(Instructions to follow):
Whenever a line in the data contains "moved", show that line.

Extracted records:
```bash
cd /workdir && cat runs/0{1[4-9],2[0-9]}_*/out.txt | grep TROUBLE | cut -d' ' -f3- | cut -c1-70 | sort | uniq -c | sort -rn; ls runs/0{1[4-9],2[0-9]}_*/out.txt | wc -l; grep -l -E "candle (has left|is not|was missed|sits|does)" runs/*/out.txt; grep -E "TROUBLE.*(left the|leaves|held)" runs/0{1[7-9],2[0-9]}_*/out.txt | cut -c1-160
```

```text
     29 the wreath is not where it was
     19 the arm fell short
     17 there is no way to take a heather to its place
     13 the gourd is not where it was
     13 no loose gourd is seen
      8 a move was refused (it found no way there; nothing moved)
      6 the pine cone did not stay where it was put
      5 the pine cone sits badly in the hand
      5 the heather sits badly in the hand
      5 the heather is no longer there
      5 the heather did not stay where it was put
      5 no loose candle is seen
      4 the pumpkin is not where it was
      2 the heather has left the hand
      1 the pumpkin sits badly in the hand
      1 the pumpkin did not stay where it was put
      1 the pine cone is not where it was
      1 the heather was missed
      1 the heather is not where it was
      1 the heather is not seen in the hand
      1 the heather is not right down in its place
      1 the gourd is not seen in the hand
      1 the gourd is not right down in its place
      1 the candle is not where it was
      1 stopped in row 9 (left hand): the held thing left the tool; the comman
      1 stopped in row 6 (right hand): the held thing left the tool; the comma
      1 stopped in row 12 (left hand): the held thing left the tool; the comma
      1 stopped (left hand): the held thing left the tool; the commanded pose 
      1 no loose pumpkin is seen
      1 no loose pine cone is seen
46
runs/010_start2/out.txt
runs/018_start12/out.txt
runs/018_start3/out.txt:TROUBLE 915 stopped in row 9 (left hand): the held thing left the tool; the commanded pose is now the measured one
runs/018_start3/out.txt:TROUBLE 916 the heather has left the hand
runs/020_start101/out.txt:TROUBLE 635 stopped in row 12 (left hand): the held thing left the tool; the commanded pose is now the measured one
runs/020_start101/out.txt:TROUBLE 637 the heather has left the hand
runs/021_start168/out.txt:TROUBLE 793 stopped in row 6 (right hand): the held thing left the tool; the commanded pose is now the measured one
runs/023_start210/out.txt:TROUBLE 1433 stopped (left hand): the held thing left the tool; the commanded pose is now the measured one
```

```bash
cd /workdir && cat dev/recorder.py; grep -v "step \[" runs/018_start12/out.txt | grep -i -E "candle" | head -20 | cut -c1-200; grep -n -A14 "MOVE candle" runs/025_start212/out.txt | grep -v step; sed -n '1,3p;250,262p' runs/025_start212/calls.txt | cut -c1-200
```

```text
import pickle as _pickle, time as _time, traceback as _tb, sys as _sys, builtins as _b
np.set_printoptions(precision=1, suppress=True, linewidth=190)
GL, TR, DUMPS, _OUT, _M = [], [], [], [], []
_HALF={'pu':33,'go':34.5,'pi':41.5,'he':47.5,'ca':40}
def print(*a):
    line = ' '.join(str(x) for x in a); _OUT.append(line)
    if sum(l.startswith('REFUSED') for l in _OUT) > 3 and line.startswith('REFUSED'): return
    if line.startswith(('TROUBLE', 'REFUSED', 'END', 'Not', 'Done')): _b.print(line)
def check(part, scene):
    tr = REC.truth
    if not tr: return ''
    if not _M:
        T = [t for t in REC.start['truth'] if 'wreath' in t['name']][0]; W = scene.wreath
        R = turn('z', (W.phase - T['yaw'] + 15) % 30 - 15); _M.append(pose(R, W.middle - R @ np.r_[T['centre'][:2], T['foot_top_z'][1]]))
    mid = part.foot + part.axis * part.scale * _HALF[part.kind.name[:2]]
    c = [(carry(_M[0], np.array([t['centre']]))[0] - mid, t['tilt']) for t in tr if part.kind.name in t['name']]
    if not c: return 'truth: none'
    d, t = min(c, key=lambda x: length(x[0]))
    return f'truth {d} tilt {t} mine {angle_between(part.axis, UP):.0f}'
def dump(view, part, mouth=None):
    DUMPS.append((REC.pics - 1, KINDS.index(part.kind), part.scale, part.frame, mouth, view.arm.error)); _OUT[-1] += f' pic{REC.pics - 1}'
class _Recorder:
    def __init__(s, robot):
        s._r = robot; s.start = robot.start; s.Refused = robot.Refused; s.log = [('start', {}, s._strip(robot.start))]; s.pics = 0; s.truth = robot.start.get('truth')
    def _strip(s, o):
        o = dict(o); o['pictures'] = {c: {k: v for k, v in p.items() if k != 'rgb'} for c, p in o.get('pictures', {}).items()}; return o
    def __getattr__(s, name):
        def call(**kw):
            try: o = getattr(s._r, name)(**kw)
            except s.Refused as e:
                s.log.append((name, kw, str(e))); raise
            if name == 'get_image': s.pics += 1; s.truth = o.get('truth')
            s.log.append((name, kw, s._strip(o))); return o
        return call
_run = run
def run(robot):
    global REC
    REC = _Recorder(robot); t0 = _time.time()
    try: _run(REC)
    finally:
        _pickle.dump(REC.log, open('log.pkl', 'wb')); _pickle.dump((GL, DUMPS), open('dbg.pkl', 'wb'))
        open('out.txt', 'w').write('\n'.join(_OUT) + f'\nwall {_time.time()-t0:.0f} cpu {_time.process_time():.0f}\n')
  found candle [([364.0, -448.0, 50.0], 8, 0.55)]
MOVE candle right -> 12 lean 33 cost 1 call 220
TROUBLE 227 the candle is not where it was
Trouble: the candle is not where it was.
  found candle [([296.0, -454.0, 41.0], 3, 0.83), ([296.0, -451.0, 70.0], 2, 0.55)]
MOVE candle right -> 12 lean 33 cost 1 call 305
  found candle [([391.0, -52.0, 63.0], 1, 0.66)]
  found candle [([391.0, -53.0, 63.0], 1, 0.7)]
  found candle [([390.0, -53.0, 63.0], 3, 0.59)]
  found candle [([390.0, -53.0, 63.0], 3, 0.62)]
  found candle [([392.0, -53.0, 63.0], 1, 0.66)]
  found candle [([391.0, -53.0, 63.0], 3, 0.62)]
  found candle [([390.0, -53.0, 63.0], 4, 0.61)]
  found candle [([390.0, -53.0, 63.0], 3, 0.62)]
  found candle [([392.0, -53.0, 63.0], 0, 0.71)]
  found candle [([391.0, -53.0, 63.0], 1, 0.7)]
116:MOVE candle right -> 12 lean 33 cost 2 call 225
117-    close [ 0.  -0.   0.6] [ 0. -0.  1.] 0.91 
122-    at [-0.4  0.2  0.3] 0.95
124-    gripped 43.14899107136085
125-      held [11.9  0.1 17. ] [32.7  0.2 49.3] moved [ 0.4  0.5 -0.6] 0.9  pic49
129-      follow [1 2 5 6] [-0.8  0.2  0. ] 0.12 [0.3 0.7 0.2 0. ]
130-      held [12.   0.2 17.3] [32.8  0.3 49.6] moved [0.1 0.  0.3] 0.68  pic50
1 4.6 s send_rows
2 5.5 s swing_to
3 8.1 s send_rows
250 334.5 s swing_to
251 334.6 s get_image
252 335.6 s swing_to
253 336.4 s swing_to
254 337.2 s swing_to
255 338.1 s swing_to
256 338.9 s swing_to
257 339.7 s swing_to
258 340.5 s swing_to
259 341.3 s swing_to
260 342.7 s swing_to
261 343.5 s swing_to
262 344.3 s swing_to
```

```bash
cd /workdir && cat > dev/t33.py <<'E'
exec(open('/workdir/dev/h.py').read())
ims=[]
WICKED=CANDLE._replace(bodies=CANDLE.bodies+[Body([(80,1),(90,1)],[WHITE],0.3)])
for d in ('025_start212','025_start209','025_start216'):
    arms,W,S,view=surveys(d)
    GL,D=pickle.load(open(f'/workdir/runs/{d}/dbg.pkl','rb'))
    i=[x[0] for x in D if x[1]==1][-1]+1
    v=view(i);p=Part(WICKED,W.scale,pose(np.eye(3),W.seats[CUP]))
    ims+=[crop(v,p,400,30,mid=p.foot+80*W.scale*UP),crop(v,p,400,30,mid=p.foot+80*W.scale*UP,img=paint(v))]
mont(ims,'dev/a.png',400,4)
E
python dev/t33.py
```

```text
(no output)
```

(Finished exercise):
      8 a move was refused (it found no way there; nothing moved)
125-      held [11.9  0.1 17. ] [32.7  0.2 49.3] moved [ 0.4  0.5 -0.6] 0.9  pic49
130-      held [12.   0.2 17.3] [32.8  0.3 49.6] moved [0.1 0.  0.3] 0.68  pic50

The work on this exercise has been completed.